O semblante inconfundível, os passos seguros e o olhar convicto eram
coerentes com o que uma vez havia mencionado ser seu modo de absorver as
circunstâncias. Mente lúcida, transitando entre a despreocupação e a
determinação. E o tom mágico no jeito de falar.
Estava bem
perto dela. Ela talvez não o reconhecesse naquela improvável rua, naquela
improvável cidade. Atreveu-se:
-
“Olá!”
Uns
instantes de surpresa e a resposta:
-
“Oiii, tudo bem?”
Era mesmo ela!
Ah... estes olhos, este rosto, esta voz mansa!
Em
seguida, vieram algumas frases absolutamente convencionais.
Depois...
bem, depois andaram juntos pela rua, cruzaram praças um tanto deformadas, monumentos
esquecidos e as muitas pessoas que passavam por ali.
Reatando a
afinidade, seguiram absortos por rumos aleatórios, juntando mãos e passos.

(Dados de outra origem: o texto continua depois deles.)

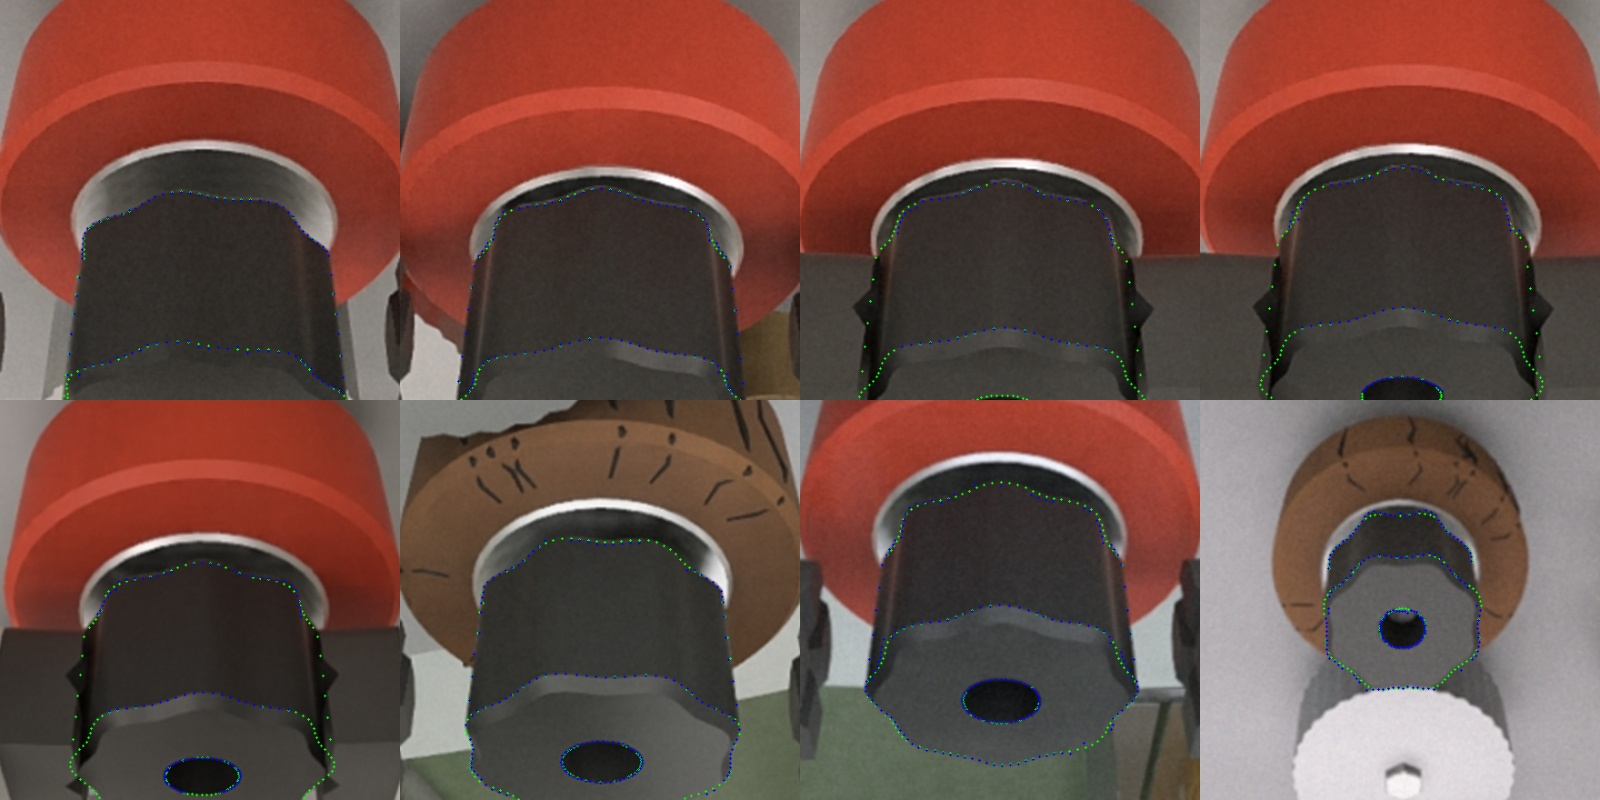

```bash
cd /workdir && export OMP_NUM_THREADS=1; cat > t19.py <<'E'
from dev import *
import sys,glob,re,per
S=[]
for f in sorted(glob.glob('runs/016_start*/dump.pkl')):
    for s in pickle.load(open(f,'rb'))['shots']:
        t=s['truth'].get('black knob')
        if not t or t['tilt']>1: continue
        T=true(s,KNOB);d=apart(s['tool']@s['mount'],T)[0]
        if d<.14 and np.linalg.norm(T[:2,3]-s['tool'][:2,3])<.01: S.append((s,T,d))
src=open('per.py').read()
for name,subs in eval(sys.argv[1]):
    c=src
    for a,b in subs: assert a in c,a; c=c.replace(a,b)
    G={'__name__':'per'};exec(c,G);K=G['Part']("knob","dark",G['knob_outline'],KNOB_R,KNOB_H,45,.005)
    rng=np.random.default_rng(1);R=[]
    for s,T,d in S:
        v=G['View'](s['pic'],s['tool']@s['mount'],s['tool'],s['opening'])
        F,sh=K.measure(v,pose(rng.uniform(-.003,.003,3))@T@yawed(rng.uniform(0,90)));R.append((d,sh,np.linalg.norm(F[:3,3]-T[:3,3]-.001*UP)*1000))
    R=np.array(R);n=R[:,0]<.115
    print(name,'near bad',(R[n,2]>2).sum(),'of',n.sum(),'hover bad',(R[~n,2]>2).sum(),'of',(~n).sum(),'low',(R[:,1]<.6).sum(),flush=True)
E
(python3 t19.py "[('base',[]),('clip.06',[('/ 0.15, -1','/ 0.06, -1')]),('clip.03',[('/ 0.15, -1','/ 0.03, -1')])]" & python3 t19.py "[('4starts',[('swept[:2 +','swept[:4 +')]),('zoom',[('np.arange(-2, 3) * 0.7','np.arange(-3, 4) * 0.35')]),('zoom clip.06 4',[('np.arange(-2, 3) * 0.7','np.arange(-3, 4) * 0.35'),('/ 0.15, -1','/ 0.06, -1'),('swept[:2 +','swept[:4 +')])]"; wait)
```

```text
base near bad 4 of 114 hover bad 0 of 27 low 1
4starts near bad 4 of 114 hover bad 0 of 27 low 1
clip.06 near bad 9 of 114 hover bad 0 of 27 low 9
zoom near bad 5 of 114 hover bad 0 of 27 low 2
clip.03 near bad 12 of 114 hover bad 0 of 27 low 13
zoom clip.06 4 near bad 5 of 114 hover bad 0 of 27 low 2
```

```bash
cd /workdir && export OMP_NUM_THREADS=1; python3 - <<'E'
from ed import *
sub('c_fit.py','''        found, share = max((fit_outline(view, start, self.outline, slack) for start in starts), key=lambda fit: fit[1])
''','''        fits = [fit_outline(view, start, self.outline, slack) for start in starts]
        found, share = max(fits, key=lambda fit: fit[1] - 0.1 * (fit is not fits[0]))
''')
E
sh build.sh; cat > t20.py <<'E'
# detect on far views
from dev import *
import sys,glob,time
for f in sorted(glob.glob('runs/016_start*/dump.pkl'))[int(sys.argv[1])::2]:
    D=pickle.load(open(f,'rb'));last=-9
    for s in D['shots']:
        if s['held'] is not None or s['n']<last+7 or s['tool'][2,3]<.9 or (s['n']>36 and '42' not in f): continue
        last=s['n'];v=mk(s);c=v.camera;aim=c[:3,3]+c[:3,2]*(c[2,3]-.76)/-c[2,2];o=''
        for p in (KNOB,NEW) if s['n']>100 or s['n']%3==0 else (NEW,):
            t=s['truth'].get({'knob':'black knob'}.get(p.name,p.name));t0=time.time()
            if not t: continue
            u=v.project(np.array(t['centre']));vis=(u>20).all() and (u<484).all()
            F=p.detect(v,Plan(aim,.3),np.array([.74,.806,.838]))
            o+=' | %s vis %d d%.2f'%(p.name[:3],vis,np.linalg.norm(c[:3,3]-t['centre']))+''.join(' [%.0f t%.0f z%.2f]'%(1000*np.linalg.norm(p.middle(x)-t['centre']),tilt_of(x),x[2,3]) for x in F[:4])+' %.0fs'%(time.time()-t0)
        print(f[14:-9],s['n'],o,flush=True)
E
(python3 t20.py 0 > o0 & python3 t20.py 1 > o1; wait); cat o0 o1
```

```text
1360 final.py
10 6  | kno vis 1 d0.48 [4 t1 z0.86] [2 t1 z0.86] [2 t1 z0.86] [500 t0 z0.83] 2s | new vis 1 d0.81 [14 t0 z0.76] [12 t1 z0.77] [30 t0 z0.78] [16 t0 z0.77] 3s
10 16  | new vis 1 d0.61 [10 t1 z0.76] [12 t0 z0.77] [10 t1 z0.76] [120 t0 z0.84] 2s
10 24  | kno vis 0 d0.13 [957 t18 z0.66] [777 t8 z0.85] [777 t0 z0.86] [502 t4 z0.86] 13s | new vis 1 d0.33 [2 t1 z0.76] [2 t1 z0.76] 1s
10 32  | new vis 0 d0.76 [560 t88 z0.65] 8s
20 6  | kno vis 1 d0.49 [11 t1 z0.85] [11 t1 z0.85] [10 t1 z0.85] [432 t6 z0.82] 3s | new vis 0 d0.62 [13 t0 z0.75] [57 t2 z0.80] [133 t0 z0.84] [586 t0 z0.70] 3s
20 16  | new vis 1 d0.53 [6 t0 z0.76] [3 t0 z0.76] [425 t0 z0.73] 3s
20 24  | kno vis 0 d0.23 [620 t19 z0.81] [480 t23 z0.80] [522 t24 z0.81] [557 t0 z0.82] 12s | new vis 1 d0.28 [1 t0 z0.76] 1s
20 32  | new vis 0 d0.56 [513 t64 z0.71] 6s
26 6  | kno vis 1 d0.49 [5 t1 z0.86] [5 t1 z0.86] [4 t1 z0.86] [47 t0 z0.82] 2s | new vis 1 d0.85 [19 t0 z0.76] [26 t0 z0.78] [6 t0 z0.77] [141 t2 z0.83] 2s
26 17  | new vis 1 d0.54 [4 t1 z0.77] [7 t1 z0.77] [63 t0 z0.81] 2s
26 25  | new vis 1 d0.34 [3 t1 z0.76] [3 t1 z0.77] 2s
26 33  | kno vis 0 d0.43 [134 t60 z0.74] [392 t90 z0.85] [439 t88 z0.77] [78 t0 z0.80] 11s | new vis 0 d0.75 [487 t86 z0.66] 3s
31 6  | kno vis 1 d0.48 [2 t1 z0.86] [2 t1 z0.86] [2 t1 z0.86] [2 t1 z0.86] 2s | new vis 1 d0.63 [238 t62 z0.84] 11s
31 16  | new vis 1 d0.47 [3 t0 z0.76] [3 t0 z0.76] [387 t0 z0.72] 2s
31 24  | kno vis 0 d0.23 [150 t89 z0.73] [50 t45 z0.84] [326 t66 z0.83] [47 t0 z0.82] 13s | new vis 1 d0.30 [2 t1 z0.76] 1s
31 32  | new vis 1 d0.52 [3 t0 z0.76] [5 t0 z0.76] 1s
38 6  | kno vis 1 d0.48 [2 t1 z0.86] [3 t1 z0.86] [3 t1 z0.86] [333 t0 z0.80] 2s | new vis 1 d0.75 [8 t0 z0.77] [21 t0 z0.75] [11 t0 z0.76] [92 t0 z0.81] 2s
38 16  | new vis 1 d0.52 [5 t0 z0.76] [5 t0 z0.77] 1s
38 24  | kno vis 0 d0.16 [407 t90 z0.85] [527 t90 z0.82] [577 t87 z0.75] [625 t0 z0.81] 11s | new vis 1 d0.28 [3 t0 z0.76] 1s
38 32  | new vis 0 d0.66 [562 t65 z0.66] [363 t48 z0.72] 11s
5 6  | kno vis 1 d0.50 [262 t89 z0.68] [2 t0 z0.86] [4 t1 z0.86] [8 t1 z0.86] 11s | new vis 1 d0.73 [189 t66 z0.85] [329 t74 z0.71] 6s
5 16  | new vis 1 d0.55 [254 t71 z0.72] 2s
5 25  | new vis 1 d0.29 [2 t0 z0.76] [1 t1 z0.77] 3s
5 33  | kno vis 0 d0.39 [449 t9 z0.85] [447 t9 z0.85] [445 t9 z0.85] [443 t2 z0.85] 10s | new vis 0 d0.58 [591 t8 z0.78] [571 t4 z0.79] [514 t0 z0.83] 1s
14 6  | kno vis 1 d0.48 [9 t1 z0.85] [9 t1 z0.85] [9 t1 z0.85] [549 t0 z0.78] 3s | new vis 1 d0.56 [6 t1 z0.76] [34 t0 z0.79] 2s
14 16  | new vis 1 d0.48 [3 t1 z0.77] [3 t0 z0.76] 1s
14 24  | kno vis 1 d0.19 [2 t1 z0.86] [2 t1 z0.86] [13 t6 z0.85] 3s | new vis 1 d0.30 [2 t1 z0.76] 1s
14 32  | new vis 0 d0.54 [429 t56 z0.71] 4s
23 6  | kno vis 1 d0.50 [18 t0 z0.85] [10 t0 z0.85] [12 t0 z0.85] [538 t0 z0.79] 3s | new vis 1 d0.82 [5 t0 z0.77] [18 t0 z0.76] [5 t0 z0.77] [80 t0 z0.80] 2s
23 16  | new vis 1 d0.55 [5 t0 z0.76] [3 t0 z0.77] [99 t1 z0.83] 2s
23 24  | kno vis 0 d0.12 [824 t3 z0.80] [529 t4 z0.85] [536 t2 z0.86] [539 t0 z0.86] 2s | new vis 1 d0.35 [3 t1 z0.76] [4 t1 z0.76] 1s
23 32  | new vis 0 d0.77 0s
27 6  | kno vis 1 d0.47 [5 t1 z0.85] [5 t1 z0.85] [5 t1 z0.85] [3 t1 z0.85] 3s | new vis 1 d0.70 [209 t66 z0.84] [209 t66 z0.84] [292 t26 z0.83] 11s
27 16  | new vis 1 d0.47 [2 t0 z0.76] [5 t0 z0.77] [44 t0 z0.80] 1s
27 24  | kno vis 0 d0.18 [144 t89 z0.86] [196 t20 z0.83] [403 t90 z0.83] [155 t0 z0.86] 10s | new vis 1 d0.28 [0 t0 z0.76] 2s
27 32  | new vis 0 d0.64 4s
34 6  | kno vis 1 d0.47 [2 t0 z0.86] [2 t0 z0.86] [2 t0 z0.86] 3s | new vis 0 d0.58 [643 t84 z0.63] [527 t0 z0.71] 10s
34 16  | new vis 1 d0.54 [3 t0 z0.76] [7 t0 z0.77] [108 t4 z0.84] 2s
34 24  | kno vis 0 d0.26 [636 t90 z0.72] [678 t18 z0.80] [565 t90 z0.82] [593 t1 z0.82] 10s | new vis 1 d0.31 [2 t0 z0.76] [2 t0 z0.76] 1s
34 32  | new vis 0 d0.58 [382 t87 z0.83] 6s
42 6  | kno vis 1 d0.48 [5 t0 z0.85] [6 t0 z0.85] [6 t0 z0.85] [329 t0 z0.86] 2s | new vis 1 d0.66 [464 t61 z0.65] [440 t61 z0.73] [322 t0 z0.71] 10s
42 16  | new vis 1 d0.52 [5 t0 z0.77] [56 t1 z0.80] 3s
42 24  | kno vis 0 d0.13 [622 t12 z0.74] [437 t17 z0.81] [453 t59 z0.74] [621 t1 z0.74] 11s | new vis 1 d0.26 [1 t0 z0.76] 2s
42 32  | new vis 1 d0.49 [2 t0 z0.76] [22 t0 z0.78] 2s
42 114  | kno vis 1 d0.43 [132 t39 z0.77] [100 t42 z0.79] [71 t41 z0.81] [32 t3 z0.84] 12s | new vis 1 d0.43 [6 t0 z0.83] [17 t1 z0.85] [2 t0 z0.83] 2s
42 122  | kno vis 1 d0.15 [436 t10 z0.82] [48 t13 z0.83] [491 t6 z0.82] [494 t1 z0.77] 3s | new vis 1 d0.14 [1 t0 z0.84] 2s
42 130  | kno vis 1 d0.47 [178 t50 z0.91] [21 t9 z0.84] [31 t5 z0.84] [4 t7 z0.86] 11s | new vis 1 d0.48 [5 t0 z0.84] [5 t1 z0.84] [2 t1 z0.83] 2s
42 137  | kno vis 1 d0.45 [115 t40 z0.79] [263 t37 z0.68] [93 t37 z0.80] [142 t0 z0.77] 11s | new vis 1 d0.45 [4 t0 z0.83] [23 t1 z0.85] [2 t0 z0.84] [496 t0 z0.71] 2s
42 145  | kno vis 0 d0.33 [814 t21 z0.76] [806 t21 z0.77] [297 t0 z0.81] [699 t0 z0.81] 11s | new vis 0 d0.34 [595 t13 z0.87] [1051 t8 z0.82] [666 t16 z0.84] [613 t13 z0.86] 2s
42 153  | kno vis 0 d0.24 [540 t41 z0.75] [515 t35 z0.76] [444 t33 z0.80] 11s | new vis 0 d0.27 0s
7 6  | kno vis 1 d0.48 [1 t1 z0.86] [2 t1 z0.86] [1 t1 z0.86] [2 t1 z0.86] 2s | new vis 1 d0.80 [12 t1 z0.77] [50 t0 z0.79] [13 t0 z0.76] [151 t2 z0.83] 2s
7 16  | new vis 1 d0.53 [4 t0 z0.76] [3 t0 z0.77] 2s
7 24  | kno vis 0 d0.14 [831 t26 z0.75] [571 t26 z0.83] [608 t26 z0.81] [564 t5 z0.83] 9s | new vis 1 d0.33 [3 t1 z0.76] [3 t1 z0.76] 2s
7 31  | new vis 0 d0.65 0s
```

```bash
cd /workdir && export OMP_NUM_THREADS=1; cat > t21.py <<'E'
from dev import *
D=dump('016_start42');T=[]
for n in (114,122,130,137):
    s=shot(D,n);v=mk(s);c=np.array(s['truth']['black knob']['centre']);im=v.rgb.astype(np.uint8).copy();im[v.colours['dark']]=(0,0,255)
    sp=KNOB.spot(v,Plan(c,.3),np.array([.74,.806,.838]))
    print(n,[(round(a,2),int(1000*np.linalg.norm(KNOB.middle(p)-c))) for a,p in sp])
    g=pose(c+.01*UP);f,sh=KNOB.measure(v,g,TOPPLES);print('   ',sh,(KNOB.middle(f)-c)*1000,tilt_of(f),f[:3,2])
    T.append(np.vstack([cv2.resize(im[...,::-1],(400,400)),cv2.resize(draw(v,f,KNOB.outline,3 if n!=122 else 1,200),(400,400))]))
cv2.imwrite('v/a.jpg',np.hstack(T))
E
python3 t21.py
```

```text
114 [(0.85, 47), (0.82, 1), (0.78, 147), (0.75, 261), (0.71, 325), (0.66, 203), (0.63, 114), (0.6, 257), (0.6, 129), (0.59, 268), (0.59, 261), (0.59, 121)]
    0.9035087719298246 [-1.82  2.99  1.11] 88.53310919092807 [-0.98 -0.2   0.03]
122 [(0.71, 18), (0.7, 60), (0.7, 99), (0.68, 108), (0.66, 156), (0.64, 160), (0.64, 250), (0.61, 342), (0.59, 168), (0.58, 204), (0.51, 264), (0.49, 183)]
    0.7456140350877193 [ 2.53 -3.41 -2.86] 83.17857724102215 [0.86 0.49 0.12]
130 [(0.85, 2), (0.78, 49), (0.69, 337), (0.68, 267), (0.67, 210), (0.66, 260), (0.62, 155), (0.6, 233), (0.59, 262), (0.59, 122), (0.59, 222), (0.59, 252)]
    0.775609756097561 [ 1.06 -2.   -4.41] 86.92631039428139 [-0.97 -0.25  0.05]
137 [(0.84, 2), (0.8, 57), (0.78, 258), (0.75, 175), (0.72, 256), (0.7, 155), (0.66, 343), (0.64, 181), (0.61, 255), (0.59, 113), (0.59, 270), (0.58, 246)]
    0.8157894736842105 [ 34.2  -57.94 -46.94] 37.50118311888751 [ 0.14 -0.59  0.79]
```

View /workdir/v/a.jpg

Caminharam até que anoitecesse e conseguissem se acomodar nos cenários de algum
recanto tranquilo, onde pudessem estar realmente a sós e houvesse silêncio ao
redor.
Falaram
a respeito de tudo.
Permitiram-se
todos os sorrisos guardados desde a última vez em que estiveram juntos. Uma
espera que não acreditavam ter existido tão prolongada. De algum modo, se
redescobriram e experimentaram a sutileza das redescobertas. Celebraram
inusitadas manifestações de mútua compreensão, provavelmente as definitivas.
Lembraram-se
de antigas promessas que, naquele instante, pareciam não mais fazer sentido.
Dissecando
passado e presente, localizaram conquistas, reviveram encantos e deixaram as
cores da suavidade e da harmonia os seduzir. Festejaram, enfim, suas expressões
de paz e intimidade.
Apesar de
envolvidos, compreenderam que não haveria como combinar os próximos encontros, as próximas
tardes de outono e as outras horas de ternura.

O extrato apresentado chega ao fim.